There are many related terms, such as tùerye 兔兒爺 ("wabbit dad"), which refers to a gay. And tù bǎobǎo 兔寶寶 ("bunny darling / precious") refers to someone who is the girl boy in a gay relationship.

If you look around on the Web for tùzǐ 兔子 ("rabbit") in the context of homosexuality, you will find that it often occurs in the company of bōlí 玻璃 ("glass"), which is another way to refer to male homosexuals in Chinese-speaking societies today.  Why bōlí 玻璃 ("glass") signifies male homosexuality is initially even more difficult to figure out than why tùzǐ 兔子 ("rabbit") does, but once the answer is discovered, it is definitive.  Namely, bōlí 玻璃 ("glass") as a substitute for "male homosexuality" is derived from the expression, "boy love," which is common in Chinese LGBT circles.  Thus "boy love" –> BL –> bōlí 玻璃 ("glass"), a usage that has been around since at least the mid-90s.  In other words, "boy love" was shortened to BL, which — rather than being read as "bee" [bi:] "el" [ɛl] or "bê" [pɛ] "êl" [ɛl] (a la Hanyu Pinyin), was pronounced as bōlí.

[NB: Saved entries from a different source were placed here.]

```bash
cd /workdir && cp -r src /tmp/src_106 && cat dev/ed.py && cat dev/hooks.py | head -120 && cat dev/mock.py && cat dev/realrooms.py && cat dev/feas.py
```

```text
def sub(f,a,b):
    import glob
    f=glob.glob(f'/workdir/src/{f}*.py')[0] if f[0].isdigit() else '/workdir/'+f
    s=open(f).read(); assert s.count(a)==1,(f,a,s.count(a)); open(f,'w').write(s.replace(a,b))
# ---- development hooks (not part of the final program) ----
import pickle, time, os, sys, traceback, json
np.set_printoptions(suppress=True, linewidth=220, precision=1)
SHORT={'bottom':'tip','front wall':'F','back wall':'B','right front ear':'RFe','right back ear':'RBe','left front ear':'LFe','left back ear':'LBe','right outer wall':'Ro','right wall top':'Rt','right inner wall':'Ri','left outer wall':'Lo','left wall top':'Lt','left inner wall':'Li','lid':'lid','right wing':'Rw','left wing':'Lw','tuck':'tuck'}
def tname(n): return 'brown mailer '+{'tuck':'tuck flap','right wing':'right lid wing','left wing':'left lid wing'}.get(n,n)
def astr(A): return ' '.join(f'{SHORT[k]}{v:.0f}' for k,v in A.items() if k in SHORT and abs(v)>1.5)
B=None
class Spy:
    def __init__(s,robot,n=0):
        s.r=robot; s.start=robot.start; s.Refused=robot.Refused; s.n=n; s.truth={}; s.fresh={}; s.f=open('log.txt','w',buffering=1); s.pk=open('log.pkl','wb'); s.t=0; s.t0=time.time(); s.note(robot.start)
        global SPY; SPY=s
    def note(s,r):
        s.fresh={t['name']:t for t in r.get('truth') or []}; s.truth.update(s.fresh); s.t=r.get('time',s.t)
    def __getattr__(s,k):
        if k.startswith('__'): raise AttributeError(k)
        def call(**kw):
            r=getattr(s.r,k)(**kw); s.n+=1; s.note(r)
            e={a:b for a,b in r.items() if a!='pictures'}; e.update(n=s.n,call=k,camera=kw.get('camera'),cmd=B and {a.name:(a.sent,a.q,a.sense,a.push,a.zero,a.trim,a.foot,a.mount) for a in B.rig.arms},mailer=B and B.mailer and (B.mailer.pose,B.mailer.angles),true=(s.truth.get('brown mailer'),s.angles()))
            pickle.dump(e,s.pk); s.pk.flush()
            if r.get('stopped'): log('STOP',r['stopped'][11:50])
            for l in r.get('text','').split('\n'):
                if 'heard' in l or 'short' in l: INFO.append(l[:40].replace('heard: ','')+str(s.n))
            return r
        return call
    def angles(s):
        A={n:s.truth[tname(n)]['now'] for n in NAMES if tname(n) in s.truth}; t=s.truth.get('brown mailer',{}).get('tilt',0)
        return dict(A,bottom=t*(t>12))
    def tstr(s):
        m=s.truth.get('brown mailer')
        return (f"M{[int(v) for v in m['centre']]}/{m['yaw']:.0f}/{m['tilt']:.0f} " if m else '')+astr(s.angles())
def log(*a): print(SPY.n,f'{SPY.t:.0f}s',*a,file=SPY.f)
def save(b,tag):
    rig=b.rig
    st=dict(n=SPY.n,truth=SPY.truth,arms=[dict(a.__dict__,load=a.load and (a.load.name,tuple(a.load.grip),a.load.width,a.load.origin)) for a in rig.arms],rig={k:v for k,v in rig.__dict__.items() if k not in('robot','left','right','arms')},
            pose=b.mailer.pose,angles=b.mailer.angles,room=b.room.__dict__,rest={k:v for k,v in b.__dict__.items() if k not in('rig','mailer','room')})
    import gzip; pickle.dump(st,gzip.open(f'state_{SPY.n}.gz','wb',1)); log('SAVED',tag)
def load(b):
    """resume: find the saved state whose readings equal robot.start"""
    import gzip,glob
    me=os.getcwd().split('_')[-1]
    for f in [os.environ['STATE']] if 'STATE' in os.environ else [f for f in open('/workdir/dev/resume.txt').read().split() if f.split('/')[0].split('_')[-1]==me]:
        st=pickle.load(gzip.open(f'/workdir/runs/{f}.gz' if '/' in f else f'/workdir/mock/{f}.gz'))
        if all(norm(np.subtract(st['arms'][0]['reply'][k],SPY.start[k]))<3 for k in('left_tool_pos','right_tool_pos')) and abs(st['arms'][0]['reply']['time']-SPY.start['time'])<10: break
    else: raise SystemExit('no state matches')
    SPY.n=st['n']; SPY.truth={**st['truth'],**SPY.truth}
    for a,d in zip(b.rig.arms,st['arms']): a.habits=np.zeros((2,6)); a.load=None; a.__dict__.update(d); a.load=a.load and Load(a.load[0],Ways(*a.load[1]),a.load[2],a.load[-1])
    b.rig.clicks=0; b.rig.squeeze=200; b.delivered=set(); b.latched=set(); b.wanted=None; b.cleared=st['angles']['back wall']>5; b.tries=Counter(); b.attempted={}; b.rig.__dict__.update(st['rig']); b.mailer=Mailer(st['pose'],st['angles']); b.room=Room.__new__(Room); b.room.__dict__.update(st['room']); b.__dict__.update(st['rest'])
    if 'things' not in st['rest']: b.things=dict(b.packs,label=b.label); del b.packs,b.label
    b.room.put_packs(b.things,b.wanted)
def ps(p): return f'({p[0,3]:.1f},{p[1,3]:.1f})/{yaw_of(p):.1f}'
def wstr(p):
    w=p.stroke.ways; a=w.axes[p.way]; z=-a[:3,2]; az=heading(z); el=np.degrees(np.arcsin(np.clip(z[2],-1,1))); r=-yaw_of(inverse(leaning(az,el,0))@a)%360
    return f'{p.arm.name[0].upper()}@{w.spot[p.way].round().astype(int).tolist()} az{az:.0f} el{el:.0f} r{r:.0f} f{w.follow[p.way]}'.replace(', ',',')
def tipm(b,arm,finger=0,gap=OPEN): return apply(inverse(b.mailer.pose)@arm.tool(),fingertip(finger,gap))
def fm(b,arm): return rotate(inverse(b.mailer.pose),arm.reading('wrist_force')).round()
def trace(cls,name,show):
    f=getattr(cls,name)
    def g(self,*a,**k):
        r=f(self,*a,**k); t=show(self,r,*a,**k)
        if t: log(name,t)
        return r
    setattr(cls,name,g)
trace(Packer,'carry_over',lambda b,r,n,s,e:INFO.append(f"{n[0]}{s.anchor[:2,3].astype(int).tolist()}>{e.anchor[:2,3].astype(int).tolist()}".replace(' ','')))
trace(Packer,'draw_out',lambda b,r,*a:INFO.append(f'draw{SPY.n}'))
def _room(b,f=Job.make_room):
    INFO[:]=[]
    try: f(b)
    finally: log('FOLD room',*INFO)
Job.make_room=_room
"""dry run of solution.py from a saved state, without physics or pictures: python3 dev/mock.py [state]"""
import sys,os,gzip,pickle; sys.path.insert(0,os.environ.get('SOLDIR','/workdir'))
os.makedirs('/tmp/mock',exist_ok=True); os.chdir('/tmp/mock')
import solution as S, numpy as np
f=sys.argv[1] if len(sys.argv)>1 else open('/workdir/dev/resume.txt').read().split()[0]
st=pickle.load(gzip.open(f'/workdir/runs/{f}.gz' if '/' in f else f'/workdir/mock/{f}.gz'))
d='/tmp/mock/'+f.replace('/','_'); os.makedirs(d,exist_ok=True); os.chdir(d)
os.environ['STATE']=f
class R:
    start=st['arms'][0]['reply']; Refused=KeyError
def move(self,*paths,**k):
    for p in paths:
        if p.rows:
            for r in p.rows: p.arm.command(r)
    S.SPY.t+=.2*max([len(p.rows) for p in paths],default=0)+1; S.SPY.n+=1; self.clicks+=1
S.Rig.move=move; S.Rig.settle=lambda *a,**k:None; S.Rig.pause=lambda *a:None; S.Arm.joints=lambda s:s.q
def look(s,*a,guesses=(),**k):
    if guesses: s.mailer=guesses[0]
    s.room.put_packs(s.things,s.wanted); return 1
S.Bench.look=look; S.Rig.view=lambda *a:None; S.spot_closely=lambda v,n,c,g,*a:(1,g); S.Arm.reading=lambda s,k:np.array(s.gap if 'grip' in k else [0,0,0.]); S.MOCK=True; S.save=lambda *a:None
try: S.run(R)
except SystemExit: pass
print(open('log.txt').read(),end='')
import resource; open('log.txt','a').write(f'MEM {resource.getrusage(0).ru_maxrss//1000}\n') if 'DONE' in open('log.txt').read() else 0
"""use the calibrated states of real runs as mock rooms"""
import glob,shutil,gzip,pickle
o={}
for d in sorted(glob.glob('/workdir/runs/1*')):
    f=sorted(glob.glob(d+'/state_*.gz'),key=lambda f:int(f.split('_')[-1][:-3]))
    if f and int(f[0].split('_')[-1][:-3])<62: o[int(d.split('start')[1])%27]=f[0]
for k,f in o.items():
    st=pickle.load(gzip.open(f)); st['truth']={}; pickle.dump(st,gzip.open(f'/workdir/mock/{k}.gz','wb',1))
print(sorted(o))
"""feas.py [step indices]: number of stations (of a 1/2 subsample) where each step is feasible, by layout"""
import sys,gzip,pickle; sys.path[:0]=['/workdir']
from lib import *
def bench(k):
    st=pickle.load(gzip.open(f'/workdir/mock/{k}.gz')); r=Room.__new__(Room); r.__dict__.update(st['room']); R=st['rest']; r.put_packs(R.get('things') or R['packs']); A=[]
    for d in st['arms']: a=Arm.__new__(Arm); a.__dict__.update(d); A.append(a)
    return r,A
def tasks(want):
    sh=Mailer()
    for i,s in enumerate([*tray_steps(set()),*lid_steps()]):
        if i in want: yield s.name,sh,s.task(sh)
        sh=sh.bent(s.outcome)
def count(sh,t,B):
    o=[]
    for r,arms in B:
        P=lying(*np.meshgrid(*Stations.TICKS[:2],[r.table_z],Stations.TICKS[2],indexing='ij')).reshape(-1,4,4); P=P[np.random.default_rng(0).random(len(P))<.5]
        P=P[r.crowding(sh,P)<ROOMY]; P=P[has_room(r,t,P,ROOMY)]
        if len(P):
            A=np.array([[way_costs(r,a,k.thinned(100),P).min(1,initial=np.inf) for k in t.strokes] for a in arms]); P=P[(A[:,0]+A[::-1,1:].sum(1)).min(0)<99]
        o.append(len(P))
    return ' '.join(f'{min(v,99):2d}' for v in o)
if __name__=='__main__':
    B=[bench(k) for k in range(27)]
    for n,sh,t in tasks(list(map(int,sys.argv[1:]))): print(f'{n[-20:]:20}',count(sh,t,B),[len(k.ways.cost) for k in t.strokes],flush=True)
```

I have entitled this post "Glass Rabbit," but that's simply because of the concatenation of bōlí 玻璃 ("glass") and tùzǐ 兔子 ("rabbit") as indicators of male homosexuality that I've noticed on the Web.  So far as I am aware, it has nothing to do "Garasu no Usagi / Glass no Usagi / Glass Rabbit " (Japanese: ガラスのうさぎ), an animated film based on the non-fiction bestselling autobiography The Glass Rabbit (Toshiko Takagi) that was released on December 18, 2007.  Here's a synopsis of the film:

The period of late World War II, Toshiko was living in downtown Tokyo with her family. Japan was more towards losing the War at the time and people were suffering with lack of materials. On March 10th 1945, she lost her mother and two younger sisters by the bombing in Tokyo. She picked up "Glass Rabbit", which shape was changed by the fire, out of the wreck one day and she experienced the terror of the War. Moreover when she had to evacuate to the suburbs, her father was killed by US army on the way at the station. Now that she became all alone, she felt so lonely and despaired that she almost found no meaning to be alive. But despite of her loneliness and sorrow, she aroused herself, thinking about all her family who were gone. "I must survive for my family…. Otherwise, who will be visiting their grave." This is the story of one girl, which should not be forgotten.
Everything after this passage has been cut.